Talking of which, one of the features they used to promote heavily was the 'global community' of ezboard. Personally, I never used to visit other ezboards unless by chance: I posted on our board and our board alone. I did, on the other hand, suffer from the global nature of usernames being used up: the one I wanted had been registered before I joined ezboard and despite it never being used for quite a few years, it was never available for re-registration. Now ezboard told people that all ezboard usernames would be reserved on Yuku so that JoeBloggs@ezboard wouldn't lose his username to some other JoeBloggs@Yuku. Which is all very well except that that simply means that in the absence of an abandoned username purge, the usernames available on Yuku are that much fewer.

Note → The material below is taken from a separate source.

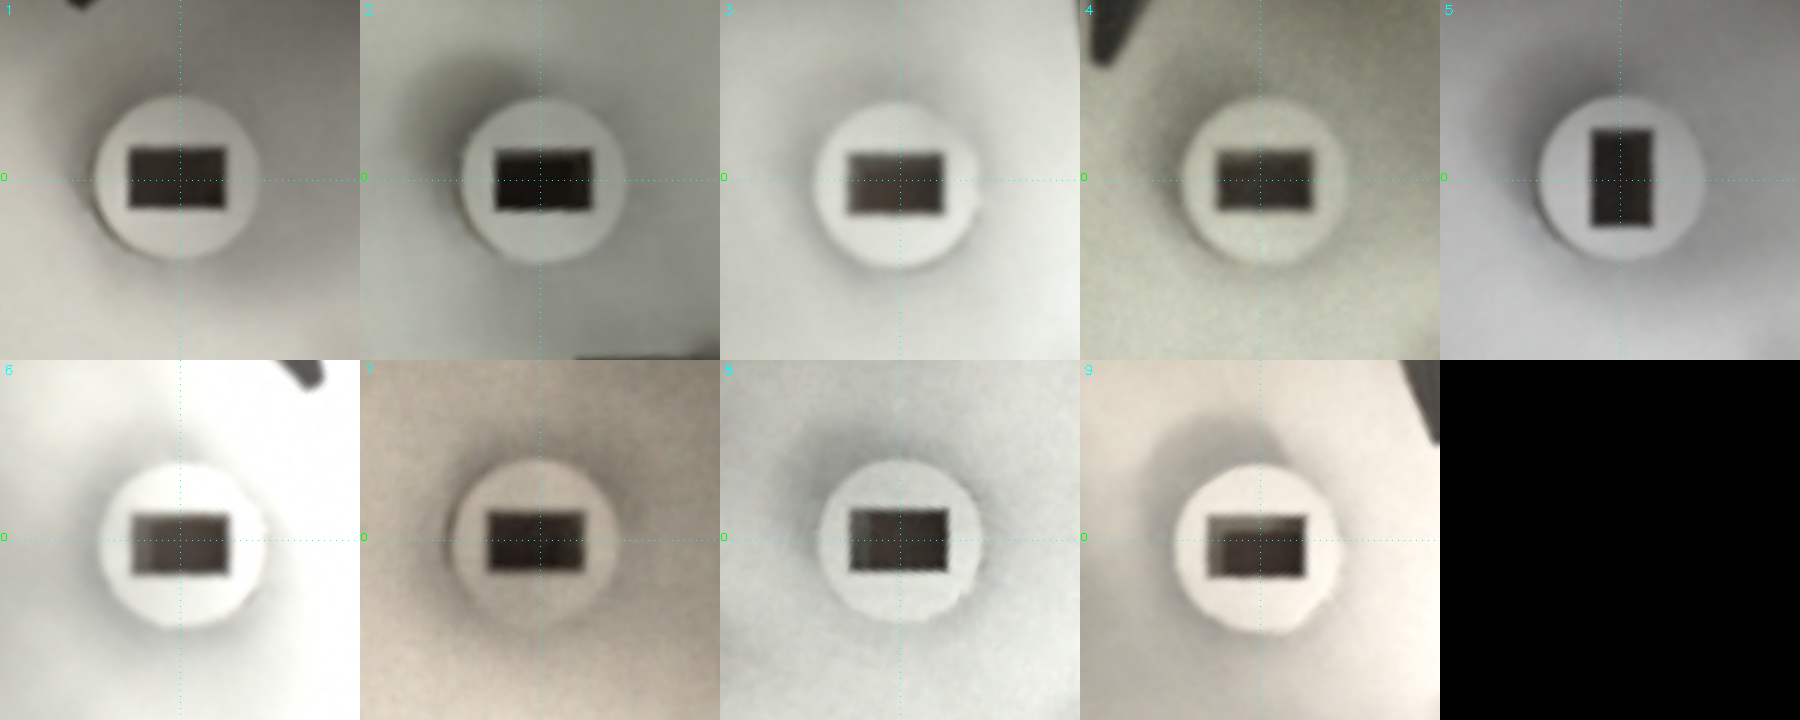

ezboards used to have what they called "local accounts" so that you could join just one board and be JoeBloggs@ASingleBoard. Now that they've started the board imports, they've had to create another class of user and those usernames were getting unmanageable, breaking carefully laid out board styles, etc. So the Yuku team came up with a whole host of new indicators for different sorts of Yuku accounts. This has not gone down well and doesn't actually seem to be working properly either (no change there then)...
That aside, things must have improved generally with the better Yuku? Well no: their Customer Support [sic] is as bad as ever. We remember that despite being an Internet Services company, ezboard, Inc. seemed to only observe regular office hours, Monday to Friday. Well now it's worse than that: they don't seem to work Fridays either!
"Hey carrie we will try and jump on these quicker -- but you posted on friday :\"
So there we have it: Yuku still in beta, it's head honcho apparently now logging in - or being logged in by a colleague, present or former - but still remaining silent on what
he once claimed was his third love. No sign of any hints about pricing, admin.-managed backups, costs, etc.
I'm truly amazed that they haven't gone out of business or at the very least sacked the man ultimately responsible for their being where they are presently, Robert Labatt.